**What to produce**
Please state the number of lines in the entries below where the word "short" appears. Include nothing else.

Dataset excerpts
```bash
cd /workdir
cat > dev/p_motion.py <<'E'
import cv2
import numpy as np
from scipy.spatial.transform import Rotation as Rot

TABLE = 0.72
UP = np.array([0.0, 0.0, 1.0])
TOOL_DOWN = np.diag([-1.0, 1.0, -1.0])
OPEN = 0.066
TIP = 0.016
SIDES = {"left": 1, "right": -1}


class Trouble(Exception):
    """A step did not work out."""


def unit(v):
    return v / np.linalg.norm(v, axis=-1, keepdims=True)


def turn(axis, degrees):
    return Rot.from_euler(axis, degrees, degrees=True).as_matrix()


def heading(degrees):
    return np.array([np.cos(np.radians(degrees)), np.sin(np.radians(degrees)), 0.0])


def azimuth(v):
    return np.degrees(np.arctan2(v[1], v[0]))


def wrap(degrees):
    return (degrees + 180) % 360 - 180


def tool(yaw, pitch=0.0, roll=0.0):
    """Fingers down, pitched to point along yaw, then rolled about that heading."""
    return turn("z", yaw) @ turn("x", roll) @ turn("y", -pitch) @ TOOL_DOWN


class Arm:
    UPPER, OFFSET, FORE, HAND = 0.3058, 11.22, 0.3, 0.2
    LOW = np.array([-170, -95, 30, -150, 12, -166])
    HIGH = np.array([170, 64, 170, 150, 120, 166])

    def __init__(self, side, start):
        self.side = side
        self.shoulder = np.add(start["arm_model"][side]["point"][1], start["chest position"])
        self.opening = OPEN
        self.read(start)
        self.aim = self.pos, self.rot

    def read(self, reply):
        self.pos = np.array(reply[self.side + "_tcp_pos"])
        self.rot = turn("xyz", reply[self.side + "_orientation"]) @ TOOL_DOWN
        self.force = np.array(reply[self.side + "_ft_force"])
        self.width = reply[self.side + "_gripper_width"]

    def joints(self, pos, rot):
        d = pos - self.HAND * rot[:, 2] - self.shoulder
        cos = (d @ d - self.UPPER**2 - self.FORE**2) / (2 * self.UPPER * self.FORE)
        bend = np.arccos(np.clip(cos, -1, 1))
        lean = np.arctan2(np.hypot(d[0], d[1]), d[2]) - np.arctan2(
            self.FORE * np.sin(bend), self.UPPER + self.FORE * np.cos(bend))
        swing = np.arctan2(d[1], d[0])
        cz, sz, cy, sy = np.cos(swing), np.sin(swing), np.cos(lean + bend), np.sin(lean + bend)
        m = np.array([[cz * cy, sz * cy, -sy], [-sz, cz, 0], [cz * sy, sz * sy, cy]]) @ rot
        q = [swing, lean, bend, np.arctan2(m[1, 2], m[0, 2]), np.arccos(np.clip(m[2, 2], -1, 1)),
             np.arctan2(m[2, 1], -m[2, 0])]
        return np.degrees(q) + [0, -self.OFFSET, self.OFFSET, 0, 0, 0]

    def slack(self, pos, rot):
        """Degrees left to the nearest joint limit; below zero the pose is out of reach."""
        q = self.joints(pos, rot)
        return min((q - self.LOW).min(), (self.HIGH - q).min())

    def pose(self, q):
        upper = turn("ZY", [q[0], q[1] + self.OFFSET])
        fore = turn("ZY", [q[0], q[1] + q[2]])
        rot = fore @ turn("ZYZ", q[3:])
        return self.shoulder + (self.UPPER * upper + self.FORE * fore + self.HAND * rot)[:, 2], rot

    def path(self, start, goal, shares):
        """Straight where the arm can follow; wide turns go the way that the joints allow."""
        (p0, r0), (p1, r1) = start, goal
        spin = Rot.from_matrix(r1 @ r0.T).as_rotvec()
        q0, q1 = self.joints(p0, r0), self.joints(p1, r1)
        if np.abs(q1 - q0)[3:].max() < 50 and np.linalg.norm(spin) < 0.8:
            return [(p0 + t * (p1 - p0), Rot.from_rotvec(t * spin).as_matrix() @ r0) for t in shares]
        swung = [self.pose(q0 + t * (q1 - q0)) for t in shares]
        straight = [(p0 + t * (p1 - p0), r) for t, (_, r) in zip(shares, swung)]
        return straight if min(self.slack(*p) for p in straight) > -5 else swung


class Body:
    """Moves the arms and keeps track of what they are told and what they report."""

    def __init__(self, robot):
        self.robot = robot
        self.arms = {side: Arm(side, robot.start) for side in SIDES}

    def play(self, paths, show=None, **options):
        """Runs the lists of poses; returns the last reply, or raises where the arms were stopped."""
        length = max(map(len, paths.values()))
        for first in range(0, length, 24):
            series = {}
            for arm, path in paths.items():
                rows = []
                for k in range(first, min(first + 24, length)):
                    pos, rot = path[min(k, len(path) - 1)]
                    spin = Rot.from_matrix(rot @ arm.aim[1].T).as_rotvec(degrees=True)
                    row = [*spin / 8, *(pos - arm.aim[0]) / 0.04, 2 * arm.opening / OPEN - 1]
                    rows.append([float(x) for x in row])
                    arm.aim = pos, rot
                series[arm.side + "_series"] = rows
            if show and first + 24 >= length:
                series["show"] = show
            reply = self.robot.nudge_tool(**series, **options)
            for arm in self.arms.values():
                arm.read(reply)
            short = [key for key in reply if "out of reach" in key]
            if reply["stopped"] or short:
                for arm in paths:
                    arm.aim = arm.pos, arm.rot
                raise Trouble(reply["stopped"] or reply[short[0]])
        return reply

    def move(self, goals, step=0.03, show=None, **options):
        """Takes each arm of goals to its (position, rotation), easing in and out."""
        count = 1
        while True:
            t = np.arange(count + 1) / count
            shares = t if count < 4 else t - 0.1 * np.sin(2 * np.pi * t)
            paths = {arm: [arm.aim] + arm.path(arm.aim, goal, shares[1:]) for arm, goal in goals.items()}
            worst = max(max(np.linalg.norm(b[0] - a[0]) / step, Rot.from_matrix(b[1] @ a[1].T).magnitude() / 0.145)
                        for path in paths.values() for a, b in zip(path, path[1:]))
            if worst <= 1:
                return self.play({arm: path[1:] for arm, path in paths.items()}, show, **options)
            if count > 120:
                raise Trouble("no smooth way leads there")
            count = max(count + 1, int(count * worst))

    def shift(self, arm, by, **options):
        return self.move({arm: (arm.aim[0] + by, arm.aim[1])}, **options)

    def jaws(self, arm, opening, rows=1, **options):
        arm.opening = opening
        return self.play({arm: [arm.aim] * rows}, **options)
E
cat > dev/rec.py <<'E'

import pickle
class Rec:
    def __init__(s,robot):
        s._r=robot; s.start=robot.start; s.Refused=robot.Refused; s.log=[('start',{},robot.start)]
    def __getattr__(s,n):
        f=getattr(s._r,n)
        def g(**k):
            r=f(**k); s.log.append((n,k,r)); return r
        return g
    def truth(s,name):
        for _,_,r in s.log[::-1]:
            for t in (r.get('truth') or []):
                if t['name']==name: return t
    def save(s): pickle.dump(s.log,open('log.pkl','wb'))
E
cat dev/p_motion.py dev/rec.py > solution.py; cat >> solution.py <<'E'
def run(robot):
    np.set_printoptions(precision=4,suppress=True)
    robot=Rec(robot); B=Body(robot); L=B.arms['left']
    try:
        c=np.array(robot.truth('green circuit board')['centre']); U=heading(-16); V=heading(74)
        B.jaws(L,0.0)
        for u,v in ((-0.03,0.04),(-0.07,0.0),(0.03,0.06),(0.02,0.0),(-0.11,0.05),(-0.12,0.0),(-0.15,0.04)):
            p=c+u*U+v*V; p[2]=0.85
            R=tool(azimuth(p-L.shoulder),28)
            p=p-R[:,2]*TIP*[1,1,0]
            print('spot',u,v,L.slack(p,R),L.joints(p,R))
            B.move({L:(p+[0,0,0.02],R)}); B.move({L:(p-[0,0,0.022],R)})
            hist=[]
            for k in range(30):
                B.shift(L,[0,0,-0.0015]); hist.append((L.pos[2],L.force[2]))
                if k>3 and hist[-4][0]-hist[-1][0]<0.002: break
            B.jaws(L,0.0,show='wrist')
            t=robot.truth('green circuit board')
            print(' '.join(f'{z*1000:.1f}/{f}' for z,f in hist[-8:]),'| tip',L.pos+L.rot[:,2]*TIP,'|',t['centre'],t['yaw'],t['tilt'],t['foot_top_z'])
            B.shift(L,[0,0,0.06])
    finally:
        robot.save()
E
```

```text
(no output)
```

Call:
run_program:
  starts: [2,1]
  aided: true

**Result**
3